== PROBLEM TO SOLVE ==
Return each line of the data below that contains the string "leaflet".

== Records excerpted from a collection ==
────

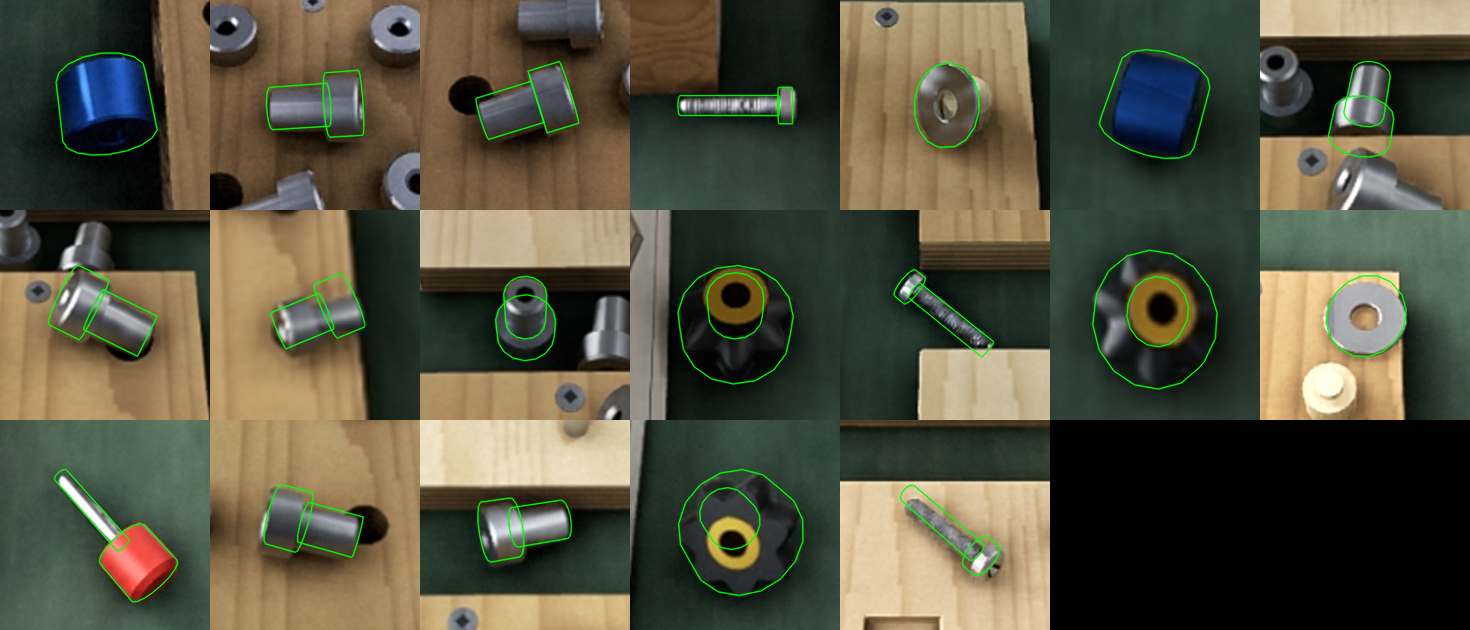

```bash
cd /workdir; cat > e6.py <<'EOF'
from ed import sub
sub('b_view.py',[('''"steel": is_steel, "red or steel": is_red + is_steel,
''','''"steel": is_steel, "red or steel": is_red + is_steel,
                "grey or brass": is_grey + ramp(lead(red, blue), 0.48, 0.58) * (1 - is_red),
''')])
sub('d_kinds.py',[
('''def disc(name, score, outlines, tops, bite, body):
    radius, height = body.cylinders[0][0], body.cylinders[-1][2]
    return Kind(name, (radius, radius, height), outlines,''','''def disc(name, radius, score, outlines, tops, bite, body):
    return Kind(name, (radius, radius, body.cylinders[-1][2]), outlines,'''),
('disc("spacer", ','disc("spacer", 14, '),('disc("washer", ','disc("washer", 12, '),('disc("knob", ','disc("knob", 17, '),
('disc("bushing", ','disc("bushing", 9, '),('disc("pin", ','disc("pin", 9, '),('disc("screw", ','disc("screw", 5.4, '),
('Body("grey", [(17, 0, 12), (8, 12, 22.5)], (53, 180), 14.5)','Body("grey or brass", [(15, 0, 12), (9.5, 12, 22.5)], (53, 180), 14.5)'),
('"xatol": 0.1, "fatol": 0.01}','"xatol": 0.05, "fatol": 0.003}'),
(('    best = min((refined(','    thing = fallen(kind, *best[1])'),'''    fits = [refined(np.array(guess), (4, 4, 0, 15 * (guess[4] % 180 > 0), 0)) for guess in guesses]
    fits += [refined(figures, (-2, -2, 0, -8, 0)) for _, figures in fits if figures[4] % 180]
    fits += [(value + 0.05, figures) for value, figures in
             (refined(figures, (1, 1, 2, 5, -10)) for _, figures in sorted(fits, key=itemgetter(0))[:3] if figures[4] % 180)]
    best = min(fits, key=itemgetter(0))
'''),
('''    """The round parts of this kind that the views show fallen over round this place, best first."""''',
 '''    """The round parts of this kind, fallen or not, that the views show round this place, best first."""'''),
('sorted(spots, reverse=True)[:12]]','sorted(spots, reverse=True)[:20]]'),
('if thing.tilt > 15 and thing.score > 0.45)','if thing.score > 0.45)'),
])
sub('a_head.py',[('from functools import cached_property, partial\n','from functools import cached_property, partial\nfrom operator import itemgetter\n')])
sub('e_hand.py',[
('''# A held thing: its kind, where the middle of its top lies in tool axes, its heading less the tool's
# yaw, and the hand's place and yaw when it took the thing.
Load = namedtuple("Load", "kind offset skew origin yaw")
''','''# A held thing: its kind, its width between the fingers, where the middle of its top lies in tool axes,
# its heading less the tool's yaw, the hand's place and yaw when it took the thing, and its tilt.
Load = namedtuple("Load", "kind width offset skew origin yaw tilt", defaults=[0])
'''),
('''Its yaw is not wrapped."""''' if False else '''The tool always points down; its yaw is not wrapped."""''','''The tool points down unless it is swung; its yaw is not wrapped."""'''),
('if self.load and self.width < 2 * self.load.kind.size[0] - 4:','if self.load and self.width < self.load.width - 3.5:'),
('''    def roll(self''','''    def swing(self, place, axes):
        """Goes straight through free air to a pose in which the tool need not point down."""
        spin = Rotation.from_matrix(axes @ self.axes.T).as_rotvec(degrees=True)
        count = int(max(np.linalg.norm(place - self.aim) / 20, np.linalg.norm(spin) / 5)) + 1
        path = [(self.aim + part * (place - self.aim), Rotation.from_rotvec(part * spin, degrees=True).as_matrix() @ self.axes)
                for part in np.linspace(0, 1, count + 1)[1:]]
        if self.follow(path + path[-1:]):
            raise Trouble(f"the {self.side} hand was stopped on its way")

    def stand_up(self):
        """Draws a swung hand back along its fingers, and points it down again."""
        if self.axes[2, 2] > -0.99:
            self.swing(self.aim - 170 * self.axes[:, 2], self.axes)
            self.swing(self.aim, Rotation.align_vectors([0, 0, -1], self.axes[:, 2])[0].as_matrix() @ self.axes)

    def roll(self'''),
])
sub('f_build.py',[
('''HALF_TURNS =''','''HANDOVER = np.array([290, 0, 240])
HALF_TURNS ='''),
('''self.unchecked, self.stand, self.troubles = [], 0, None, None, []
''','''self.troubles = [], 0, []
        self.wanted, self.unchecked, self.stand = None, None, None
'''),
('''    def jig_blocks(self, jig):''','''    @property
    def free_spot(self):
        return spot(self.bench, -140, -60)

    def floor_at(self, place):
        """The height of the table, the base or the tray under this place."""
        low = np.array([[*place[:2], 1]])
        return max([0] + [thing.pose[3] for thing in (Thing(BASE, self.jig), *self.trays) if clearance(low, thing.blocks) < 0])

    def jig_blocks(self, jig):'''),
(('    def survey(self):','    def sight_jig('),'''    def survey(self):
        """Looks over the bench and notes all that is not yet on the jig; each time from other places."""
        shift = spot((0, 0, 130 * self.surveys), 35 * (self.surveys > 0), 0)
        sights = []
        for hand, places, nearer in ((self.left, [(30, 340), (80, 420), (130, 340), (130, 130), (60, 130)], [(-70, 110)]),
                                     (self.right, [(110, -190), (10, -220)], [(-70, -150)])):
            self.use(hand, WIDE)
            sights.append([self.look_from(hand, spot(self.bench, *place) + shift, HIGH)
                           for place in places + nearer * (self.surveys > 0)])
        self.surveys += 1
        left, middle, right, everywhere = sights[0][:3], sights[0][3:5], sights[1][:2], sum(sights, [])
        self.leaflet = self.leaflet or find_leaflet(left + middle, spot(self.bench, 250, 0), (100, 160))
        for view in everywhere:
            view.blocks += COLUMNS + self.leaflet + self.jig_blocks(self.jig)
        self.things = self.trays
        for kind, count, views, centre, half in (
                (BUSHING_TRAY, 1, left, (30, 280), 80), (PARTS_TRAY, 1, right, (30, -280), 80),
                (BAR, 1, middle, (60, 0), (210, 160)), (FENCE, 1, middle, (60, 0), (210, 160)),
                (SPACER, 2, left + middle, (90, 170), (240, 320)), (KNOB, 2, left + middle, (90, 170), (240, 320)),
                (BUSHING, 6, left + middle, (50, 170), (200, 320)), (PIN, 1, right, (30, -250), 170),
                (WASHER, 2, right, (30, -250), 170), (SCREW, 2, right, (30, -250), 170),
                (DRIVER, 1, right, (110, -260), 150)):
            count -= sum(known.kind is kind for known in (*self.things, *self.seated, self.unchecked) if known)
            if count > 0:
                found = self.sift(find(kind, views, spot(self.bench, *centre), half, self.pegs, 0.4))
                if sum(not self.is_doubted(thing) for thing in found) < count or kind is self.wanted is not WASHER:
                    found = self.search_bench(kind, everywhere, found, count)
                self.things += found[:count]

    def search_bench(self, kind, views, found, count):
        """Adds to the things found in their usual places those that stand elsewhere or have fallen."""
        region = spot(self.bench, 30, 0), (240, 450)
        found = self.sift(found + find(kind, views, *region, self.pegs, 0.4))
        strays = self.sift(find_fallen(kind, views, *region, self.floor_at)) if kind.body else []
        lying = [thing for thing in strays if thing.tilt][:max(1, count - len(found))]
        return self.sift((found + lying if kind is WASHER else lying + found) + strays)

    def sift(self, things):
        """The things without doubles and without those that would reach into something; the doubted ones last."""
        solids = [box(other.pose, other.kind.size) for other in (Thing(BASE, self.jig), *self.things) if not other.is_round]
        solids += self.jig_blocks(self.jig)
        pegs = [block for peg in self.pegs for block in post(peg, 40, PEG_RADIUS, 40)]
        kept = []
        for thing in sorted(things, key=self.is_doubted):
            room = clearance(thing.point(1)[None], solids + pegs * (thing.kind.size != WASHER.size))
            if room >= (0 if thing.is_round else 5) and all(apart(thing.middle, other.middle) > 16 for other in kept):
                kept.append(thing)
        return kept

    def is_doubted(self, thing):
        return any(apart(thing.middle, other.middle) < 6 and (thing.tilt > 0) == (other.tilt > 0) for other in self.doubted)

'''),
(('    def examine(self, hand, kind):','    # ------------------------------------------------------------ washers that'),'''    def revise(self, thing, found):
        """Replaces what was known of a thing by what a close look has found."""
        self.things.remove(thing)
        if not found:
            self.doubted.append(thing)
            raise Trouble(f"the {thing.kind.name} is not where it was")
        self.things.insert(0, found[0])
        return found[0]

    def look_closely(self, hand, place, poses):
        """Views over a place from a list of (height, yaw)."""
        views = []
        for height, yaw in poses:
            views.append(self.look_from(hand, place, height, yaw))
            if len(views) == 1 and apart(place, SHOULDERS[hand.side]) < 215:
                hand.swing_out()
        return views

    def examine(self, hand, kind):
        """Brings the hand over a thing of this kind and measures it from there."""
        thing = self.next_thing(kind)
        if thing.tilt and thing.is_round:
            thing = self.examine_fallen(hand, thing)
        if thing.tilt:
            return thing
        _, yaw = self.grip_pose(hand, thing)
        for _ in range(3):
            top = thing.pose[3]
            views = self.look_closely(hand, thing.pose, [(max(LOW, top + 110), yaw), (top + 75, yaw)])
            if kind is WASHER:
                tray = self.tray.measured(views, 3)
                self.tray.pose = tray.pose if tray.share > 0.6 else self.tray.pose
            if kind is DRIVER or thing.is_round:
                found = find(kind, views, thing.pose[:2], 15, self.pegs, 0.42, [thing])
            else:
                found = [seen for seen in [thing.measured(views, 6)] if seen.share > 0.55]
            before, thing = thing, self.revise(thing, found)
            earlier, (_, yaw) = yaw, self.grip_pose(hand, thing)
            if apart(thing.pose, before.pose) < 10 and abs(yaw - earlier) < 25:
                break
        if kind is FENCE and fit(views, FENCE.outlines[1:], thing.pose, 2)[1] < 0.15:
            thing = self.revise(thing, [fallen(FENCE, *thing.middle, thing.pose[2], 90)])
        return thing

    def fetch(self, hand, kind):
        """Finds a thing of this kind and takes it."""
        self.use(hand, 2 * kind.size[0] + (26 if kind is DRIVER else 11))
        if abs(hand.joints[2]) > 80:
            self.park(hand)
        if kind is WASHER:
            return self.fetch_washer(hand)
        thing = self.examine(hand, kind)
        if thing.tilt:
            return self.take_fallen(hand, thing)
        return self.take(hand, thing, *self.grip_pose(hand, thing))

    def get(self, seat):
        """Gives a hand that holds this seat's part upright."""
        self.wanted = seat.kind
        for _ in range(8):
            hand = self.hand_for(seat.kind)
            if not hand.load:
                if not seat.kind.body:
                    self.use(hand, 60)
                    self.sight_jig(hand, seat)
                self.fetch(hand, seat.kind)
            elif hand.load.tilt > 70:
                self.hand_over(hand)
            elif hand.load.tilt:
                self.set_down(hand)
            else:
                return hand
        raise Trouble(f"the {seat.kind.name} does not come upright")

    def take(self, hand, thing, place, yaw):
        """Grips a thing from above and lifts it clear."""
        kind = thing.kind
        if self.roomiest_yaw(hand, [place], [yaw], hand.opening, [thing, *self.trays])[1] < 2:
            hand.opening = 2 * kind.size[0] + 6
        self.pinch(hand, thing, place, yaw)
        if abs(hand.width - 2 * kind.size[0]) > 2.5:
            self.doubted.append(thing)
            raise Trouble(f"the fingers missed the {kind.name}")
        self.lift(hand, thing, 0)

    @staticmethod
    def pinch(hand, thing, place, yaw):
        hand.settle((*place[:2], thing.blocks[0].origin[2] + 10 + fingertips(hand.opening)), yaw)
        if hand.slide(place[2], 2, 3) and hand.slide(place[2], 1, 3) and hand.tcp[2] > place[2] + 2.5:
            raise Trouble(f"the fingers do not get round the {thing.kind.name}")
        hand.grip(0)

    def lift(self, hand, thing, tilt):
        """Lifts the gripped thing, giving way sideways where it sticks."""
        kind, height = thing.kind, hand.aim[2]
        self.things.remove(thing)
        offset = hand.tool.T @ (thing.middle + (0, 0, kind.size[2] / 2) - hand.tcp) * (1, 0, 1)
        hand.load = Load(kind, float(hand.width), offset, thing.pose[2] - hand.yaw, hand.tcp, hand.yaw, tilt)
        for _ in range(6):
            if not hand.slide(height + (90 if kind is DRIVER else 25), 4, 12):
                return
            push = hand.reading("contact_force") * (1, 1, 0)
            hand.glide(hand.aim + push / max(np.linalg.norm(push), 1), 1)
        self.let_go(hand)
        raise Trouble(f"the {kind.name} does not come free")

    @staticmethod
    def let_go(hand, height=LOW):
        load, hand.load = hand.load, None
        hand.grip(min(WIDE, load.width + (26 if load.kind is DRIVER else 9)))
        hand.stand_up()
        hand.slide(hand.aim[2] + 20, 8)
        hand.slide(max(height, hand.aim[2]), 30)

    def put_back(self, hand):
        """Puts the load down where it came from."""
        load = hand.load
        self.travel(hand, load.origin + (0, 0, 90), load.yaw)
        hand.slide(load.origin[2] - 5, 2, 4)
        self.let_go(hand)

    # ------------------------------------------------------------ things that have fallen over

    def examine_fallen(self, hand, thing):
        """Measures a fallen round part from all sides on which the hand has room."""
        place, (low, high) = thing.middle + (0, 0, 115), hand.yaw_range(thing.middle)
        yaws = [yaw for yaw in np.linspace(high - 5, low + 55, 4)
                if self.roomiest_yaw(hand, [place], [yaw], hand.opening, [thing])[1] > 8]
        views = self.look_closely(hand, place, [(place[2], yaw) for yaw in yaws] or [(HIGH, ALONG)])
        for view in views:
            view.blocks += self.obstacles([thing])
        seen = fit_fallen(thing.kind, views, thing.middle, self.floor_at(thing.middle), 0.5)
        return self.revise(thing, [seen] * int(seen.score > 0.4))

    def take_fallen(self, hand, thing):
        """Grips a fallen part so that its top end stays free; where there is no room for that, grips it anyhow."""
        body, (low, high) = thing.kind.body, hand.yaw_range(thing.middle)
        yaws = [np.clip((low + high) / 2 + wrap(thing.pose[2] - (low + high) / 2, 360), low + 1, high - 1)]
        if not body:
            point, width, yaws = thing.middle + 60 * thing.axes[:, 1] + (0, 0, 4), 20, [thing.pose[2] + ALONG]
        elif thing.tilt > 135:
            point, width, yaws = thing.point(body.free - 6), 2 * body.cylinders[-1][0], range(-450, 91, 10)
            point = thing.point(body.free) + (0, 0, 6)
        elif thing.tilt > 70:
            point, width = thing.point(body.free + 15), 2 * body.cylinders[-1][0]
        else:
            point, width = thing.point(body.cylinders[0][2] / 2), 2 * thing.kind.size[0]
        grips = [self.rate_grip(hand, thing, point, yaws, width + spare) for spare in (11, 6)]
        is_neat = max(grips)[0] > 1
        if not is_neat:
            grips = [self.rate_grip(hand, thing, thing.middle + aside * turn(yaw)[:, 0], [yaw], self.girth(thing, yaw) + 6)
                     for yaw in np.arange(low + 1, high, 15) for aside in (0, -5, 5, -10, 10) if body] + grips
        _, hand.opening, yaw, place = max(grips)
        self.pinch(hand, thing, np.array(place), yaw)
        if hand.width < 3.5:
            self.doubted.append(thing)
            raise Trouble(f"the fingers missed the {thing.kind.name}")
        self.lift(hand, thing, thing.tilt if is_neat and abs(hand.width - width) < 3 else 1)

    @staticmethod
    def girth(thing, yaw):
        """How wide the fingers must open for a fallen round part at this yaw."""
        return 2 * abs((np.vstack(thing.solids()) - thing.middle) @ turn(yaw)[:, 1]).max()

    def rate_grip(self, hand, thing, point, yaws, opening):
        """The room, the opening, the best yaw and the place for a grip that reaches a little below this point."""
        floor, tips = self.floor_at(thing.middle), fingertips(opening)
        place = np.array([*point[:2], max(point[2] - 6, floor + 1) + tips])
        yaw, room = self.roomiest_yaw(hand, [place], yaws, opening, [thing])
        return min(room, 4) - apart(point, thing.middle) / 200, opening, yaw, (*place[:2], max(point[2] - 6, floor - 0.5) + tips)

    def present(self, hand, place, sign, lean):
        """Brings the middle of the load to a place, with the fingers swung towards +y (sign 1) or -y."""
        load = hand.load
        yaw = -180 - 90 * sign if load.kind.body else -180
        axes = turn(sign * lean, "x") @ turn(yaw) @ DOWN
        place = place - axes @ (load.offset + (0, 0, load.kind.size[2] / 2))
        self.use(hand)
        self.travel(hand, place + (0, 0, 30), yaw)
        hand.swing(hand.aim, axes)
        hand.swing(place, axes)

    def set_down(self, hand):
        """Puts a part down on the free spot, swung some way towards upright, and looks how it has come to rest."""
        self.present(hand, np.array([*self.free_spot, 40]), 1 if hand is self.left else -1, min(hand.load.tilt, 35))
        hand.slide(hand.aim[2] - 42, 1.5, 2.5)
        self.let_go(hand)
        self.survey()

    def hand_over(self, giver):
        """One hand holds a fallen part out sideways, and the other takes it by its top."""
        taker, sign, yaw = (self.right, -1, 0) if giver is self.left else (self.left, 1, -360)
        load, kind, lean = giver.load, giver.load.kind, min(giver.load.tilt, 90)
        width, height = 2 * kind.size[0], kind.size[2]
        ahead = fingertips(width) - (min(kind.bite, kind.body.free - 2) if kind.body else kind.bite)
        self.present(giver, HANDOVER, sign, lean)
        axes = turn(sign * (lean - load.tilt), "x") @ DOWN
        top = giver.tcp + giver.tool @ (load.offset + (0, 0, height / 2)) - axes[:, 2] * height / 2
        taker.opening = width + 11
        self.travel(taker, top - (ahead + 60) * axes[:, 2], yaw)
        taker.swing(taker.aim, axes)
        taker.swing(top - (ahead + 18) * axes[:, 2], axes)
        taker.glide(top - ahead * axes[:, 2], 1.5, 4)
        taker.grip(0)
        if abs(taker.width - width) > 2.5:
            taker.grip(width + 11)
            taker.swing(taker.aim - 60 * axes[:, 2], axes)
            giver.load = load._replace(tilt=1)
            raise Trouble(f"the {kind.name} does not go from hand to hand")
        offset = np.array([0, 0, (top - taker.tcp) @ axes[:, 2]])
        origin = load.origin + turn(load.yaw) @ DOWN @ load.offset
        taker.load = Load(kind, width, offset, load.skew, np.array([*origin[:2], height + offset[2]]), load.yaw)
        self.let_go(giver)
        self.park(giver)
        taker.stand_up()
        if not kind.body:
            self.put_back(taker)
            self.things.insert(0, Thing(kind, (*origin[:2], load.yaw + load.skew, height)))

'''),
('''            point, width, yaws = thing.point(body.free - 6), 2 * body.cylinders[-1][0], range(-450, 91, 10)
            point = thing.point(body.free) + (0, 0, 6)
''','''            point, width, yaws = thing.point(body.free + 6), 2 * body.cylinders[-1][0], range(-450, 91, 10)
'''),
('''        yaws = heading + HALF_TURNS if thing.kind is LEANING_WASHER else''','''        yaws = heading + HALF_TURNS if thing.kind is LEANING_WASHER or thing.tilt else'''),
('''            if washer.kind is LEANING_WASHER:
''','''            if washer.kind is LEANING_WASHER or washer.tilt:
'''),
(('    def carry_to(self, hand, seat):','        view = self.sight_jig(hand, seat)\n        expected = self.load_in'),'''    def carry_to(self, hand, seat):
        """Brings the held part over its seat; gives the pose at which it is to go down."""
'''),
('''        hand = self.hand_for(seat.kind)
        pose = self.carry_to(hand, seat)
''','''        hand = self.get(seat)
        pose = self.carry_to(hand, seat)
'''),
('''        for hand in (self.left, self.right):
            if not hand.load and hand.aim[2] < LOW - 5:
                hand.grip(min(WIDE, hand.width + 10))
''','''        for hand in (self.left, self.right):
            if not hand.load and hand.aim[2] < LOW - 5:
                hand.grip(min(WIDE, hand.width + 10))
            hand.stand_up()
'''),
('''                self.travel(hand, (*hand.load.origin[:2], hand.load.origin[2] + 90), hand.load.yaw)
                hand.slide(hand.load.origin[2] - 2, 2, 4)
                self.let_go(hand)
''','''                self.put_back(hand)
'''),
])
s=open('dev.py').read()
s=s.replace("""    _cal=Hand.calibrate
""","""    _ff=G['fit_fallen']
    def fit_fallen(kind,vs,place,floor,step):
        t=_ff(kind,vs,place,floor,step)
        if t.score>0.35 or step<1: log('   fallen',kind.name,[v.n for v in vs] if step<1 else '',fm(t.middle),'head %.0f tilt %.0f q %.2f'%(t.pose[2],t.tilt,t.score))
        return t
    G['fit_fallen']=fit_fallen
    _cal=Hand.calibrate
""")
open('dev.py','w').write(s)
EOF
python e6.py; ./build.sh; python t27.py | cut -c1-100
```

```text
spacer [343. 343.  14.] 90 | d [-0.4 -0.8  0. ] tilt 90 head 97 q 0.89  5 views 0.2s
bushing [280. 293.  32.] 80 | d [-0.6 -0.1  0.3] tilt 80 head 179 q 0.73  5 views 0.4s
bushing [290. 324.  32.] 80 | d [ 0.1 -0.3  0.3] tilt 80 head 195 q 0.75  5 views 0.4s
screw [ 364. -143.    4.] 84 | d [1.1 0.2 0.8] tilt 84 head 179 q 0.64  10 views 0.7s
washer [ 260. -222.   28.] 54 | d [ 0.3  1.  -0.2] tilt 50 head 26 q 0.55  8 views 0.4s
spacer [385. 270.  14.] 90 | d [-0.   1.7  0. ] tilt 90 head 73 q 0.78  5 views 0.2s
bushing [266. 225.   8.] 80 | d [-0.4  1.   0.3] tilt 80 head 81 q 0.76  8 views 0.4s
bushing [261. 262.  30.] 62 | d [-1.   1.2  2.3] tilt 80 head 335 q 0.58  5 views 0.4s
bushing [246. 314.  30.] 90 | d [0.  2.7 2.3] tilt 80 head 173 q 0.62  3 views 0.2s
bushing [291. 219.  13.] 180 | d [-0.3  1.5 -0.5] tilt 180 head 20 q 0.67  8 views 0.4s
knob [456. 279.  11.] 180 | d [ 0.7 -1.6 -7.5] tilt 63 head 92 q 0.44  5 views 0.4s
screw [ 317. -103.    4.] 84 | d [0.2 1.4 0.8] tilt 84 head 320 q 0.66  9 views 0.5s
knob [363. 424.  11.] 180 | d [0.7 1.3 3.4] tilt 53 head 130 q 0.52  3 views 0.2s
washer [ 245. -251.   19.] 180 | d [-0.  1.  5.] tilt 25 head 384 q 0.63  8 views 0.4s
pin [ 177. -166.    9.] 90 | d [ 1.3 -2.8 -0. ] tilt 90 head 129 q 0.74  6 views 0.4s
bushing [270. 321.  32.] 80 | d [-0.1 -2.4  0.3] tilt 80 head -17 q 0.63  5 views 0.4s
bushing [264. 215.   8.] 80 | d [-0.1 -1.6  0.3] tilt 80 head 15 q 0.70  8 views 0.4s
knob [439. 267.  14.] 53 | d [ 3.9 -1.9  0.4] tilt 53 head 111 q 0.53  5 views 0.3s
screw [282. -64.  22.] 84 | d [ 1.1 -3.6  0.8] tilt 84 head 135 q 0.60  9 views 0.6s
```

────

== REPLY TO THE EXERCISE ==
        self.leaflet = self.leaflet or find_leaflet(left + middle, spot(self.bench, 250, 0), (100, 160))
            view.blocks += COLUMNS + self.leaflet + self.jig_blocks(self.jig)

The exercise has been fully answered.